Hilmar mengambil Korea Selatan sebagai contoh negara yang telah berhasil melakukan transformasi budaya dalam kurun waktu 25 tahun dengan homogenitas etnik dan linguistik. Menurutnya tak dapat dipungkiri bahwa kebudayaan Korea Selatan menjadi sangat maju dan dikenal di kancah global.
Menurutnya, hal yang perlu dijadikan pelajaran adalah Korea Selatan telah menunjukkan bagaimana modal kebudayaan dapat diorganisasi untuk menjadi energi pembangunan nasional.
"Kita perlu belajar dari bagaimana Korea mengelola modal kultural mereka dengan lembaga yang lincah di tingkat global. Yang tak kalah penting adalah konsistensi. Meski pemerintahan mereka mengalami jatuh bangun, urusan kebudayaan sebagai basis tetap berjalan lurus. Ini yang belum kita tunjukkan," ujarnya.
"Presiden Jokowi pernah mengatakan, jika kita menjalankan kebudayaan, kita tidak perlu mengejar negara maju. Gunakan kebudayaan sebagai sumber kekuatan," sambungnya.
Hal senada juga disampaikan oleh Kanjeng Gusti Pangeran Adipati Arya (KGPAA) Mangkunegara X yang juga turut hadir dalam Panggung Warisan Budaya. Dia mengatakan kebudayaan memiliki dampak yang sangat dahsyat bagi pembangunan suatu negara.

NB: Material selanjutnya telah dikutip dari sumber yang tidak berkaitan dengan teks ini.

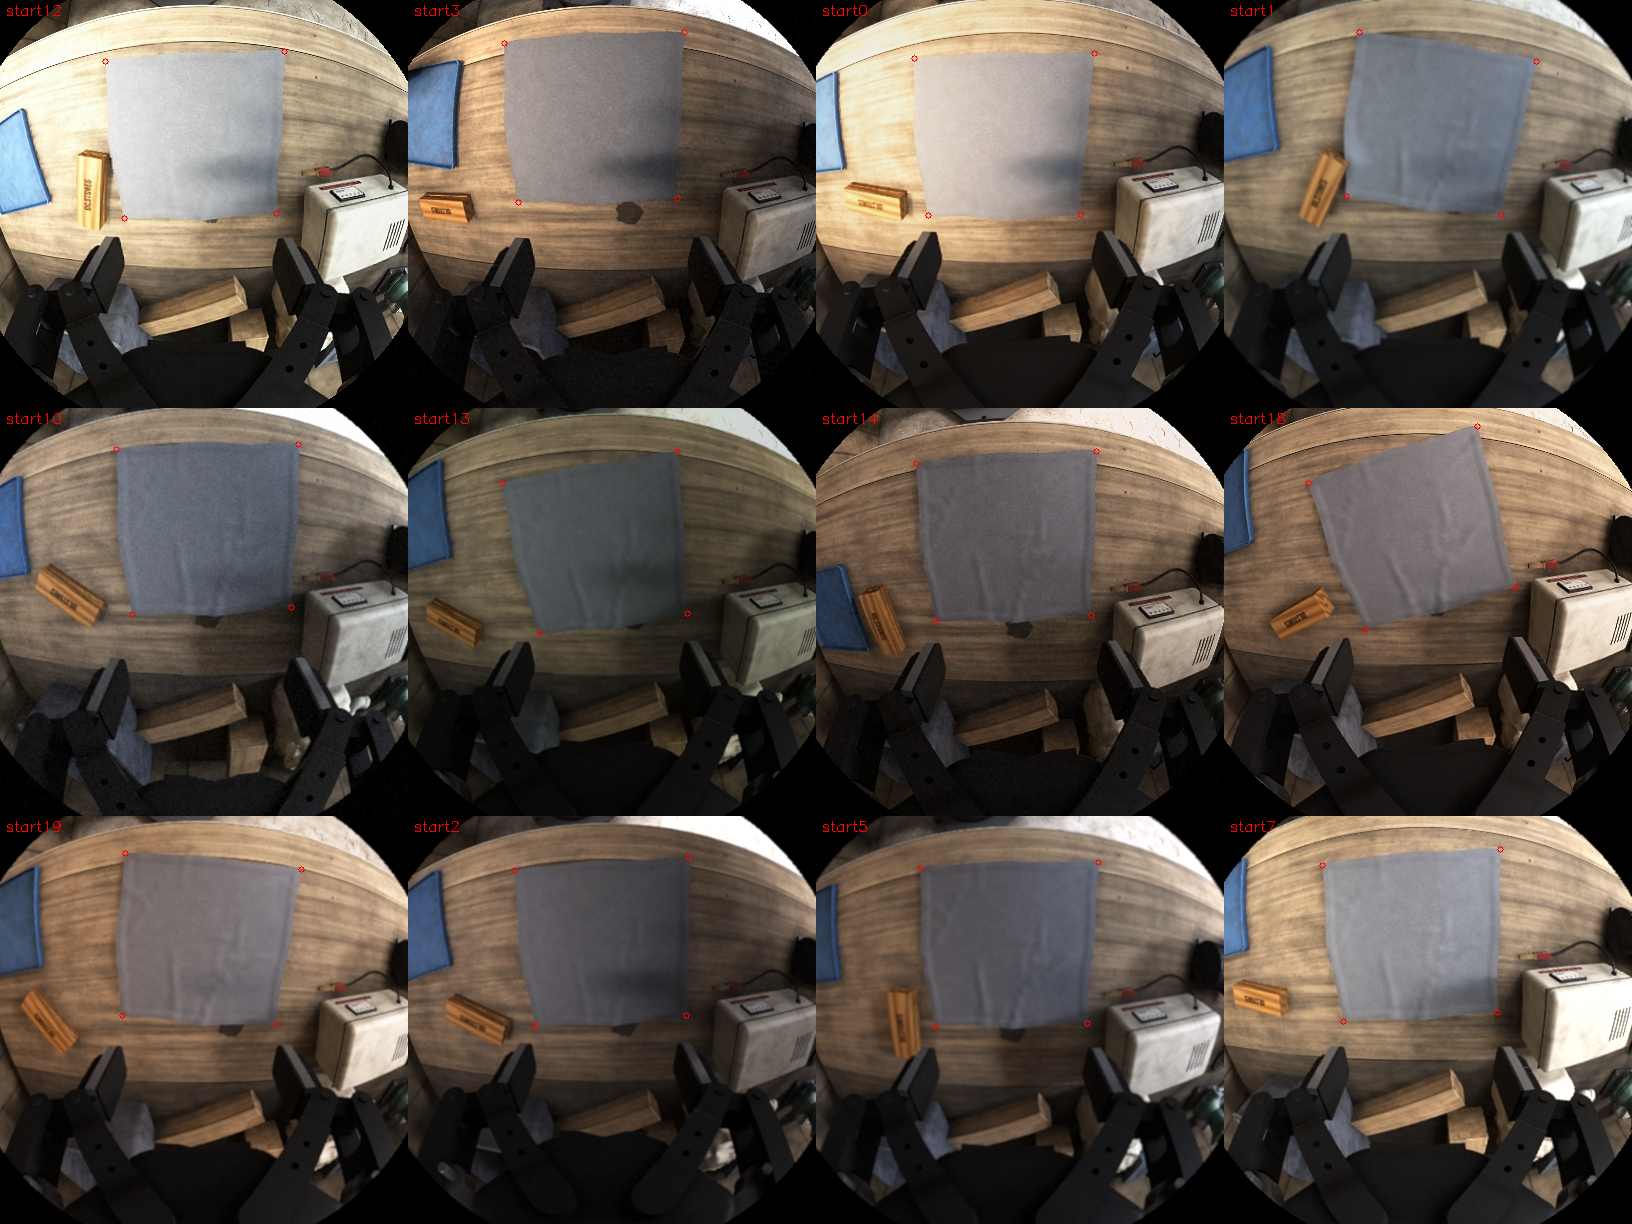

Oleh karenanya dia menjaga generasi muda untuk mulai mengenali potensi kebudayaan Indonesia dan berupaya memajukannya sehingga dapat bersaing secara global. "Seringkali kita melihat rumput tetangga lebih hijau, mungkin karena mereka merawat rumput mereka. Ini saatnya kita melihat tempat kita berdiri dan mulai merawat 'rumput' kita dan bukan tidak mungkin rumput kita lebih hijau dari rumput tetangga," tuturnya.